SciDB: Relational daddy answers Google, Hadoop, NoSQL
Stonebraker doesn't drop ACID
Battle of the rows
Stonebraker reckons the relational staples such as logging, locking, latching and buffer management that have helped pioneer and maintain a crucial feature of databases - data integrity according to the atomicity, consistency, isolation and durability (ACID) principles - have also become its biggest burden. Processing alone to make these features work soaks up 90 per cent of a transaction's time in terms of CPU cycles, slowing performance and wasting power.
The serial inventor's answer to this particular problem was initially VoltDB. His database speeds things up by moving data into memory and using distributed data partitioning with multi-core processors and server memory. ACID is retained because VoltDB uses single-threaded partitions that run autonomously while data is replicated in a cluster for high availability.
VoltDB claims to be 45 times faster than an Oracle relational database on a Dell PowerEdge R610 cluster based on Intel's Xeon 5550 with near-linear scaling on a 12-node cluster. VoltDB was the product of H-Store-project, a collaboration between Stonebraker's MIT home, Brown University, Yale University and Hewlett-Packard Labs.
Before VoltDB, there was Vertica. This used a column-oriented, shared-nothing architecture with a massively parallel processing (MPP) engine and data compression to reduce storage and speed queries. Vertica claims query results between 50 and 200 times faster than databases that store data in rows. Vertica started as the C-Store project also with Brown and MIT, plus Brandeis University and University of Massachusetts, Boston.
"Talk to the MapReduce guys and they are fanatical about 'not invented here'... MapReduce was written by people who don't understand databases at all."
Stonebraker reckons columnar-databases are quicker than relational databases because they know what they are looking for. They don't need to waste time sorting rows.
VoltDB, Versa, and - soon - SciDB take Stonebraker into a growing tussle against NoSQL over which architecture is "right" in a fight for mindshare and for customers. SciDB is listed as a NoSQL database, here.
Facing off against SciDB, Vertica and VoltDB in a range of scenarios are Hadoop, MapReduce, Cassandra, CouchDB, Amazon's SimpleDB and Memcached - the latter being the distributed memory caching companion to MySQL used for scale and speed. Helping push them are their creators such as Google and Amazon or startups like Cloudera, mega-scale customers such as Twitter and Facebook, and an army of evangelists convinced that NoSQL is the future.

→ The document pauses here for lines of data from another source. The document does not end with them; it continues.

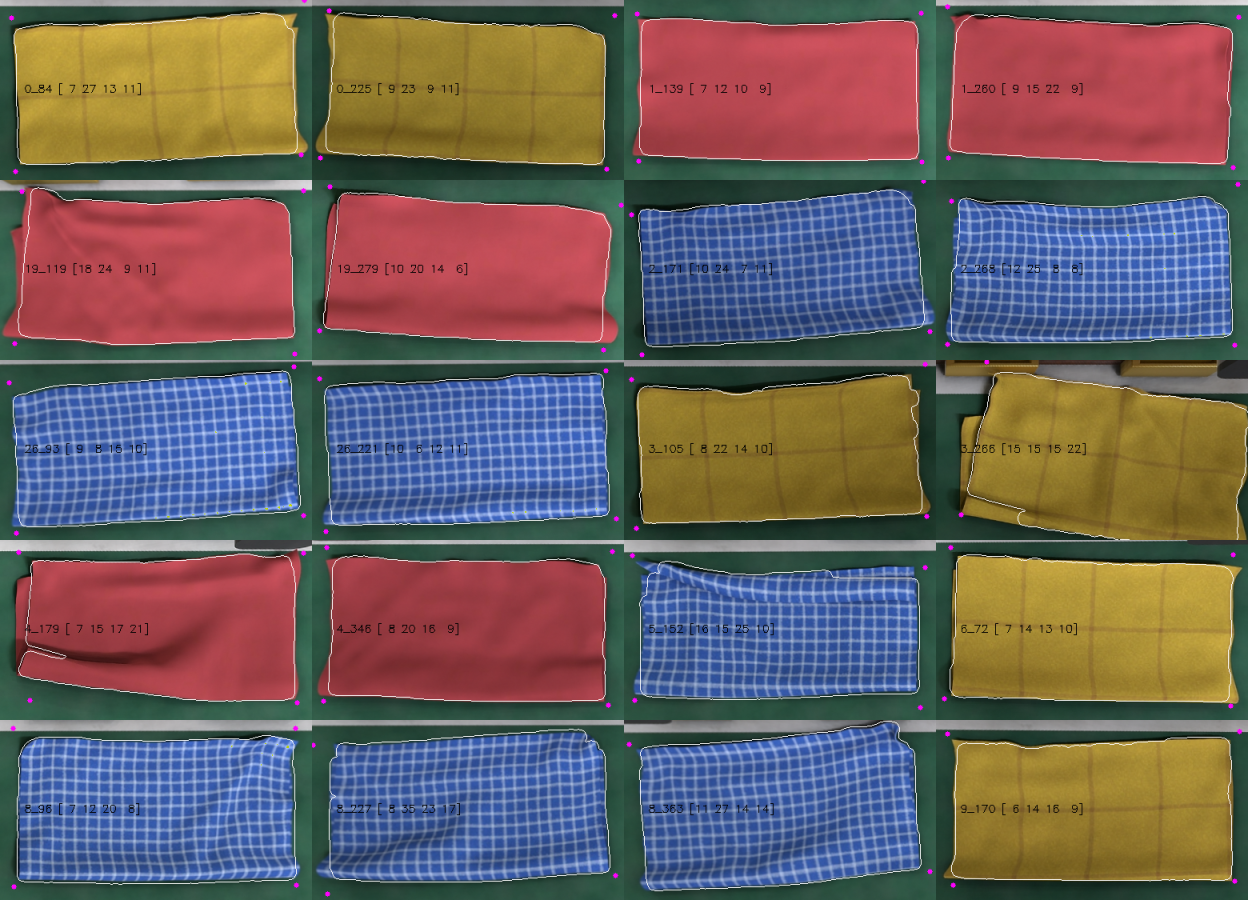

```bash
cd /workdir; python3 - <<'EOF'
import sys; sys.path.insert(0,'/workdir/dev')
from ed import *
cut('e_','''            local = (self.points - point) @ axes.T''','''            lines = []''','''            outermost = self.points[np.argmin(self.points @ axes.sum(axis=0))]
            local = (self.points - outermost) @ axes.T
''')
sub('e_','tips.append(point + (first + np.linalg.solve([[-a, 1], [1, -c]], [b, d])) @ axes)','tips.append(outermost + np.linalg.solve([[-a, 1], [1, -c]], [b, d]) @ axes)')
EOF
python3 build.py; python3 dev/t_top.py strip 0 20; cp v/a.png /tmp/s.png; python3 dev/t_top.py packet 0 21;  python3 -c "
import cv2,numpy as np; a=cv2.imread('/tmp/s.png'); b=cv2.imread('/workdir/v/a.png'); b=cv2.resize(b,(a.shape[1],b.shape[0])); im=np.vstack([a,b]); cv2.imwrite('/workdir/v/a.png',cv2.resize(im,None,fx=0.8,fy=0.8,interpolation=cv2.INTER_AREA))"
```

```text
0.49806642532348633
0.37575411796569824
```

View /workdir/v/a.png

Sparks flew between Stonebraker and the NoSQL movement in 2008 when the relational expert incensed MapReduce fans in a joint blog with DeWitt for calling MapReduce a "giant step backward in the programming paradigm for large-scale data intensive applications".

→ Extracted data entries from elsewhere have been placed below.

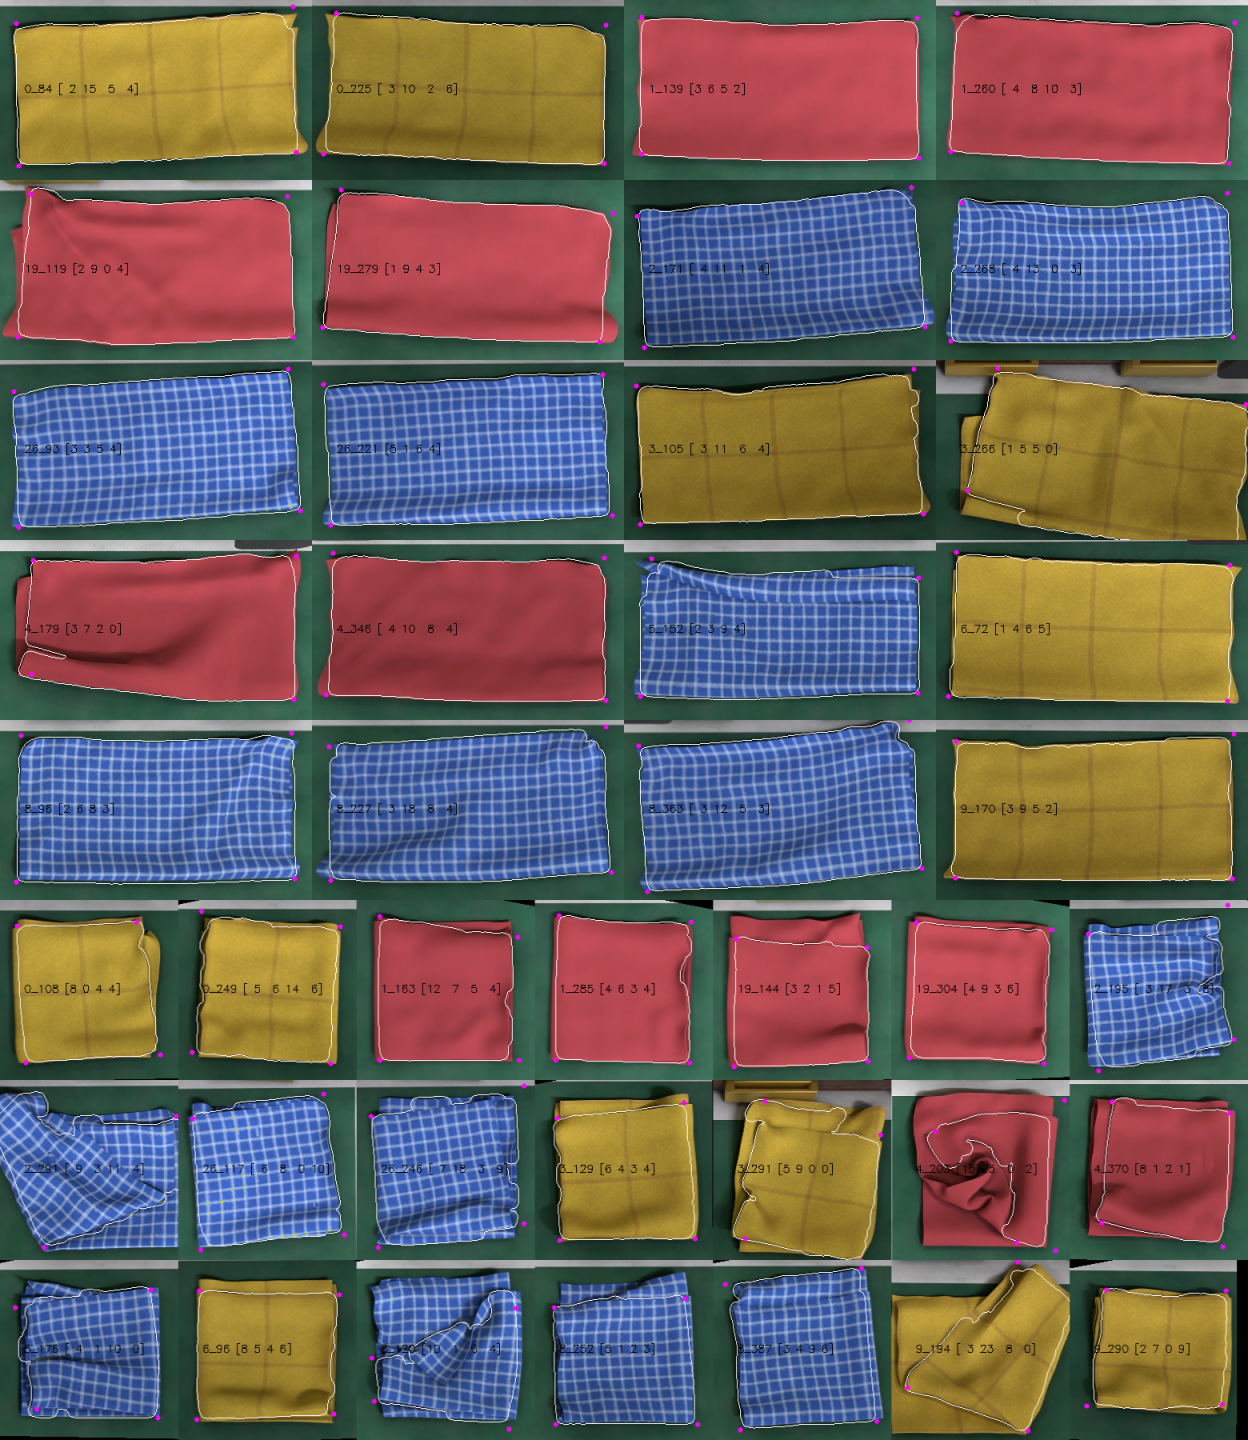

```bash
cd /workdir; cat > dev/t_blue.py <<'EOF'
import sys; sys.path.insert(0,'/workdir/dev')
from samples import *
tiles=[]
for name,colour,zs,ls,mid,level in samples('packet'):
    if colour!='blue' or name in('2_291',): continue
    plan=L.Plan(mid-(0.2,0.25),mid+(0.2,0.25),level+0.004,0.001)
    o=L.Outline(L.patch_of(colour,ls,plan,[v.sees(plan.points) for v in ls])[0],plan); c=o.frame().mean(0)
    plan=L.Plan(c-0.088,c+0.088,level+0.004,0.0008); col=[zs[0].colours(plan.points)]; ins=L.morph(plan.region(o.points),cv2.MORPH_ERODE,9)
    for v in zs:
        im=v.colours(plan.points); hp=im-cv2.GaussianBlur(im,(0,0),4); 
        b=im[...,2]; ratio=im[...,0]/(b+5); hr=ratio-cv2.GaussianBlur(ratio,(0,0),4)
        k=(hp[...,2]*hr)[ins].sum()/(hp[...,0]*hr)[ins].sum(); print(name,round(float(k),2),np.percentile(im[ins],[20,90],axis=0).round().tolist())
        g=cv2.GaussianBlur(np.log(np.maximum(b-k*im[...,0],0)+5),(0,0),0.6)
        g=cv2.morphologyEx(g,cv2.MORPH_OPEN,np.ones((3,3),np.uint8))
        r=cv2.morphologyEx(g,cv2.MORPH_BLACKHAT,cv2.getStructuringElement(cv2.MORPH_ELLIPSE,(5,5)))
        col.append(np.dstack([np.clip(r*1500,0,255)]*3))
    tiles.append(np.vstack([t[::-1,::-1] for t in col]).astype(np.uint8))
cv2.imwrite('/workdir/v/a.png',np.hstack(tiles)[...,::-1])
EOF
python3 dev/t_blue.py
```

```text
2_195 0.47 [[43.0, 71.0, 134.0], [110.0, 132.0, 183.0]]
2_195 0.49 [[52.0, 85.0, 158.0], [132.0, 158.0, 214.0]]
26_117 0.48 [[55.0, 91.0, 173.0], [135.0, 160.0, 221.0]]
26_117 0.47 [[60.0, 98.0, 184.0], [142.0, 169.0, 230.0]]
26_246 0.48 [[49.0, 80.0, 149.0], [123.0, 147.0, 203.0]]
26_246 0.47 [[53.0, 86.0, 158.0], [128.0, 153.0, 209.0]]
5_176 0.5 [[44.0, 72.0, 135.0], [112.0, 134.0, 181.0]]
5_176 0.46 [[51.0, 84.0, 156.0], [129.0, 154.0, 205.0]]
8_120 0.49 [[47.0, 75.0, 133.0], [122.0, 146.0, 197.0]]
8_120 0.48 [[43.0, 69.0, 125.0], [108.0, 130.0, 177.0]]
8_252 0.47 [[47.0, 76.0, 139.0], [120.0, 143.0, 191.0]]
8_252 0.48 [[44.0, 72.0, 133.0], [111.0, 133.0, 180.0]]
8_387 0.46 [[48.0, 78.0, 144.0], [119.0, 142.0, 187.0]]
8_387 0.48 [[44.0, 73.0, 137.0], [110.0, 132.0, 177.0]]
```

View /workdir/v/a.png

Stonebraker and DeWitt professed amazement at the hype over how MapReduce represented a "paradigm shift in the development of scalable, data-intensive applications" and called MapReduce a good idea for writing "certain types" of general-purpose computations but lacking many tools and features commonly associated with DBMS that users have come to depend on.
Bloggers stormed back, damning these "so-called" database experts for "not getting" data in the cloud and - like jealous suitors jumping to their lover's defense - demanded a retraction of this "highly inaccurate article" as if it had slandered their beloved MapReduce.

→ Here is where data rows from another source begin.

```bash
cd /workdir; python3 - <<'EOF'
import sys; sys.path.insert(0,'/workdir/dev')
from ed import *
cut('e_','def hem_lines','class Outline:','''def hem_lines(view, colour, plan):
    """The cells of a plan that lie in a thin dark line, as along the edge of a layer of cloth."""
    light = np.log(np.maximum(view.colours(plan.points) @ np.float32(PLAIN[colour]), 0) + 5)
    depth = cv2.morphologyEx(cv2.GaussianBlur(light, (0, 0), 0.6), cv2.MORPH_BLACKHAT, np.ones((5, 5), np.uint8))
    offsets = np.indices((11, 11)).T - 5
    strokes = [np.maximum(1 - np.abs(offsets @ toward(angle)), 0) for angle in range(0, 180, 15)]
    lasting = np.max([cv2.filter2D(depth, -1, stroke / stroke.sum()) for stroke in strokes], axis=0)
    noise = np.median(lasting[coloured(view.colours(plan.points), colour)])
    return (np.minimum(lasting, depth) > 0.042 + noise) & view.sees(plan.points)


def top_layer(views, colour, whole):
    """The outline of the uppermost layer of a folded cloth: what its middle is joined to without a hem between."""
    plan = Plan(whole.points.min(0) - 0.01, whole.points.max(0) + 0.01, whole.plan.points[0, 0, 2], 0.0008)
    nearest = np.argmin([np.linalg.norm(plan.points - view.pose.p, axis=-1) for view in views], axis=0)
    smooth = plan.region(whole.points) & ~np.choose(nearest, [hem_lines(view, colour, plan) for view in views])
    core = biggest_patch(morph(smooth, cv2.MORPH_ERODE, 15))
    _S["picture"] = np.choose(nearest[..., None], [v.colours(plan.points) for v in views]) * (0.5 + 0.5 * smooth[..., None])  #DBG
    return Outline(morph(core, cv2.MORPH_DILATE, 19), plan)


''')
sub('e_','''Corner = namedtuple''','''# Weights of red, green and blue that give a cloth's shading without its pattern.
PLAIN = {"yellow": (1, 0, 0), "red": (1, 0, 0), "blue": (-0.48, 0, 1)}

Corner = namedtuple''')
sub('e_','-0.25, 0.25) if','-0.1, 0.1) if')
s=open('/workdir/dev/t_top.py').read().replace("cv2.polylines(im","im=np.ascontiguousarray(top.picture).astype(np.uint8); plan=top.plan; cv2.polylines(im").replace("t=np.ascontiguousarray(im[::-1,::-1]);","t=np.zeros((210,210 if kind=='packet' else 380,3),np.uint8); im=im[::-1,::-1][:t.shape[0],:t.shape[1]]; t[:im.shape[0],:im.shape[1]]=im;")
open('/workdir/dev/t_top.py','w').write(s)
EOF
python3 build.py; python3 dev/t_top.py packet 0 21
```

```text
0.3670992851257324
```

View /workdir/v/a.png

Most missed the point: Stonebraker and DeWitt weren't calling MapReduce a bad database. They were picking up on the fact that MapReduce - like its open-source clone Hadoop - are being used as if they are databases, with more data being dumped in them by customers on a daily basis and with those customers then needing to transact and analyze that data. It's a problem that's been creeping into Memcached and NoSQL, with people now trying to make Memcached and NoSQL work with relational databases.
Was Stonebraker surprised by the flames?
"The NoSQL guys are people who know nothing about databases and their first reaction is to lash out, so I'm not surprised [by the reaction]," he said.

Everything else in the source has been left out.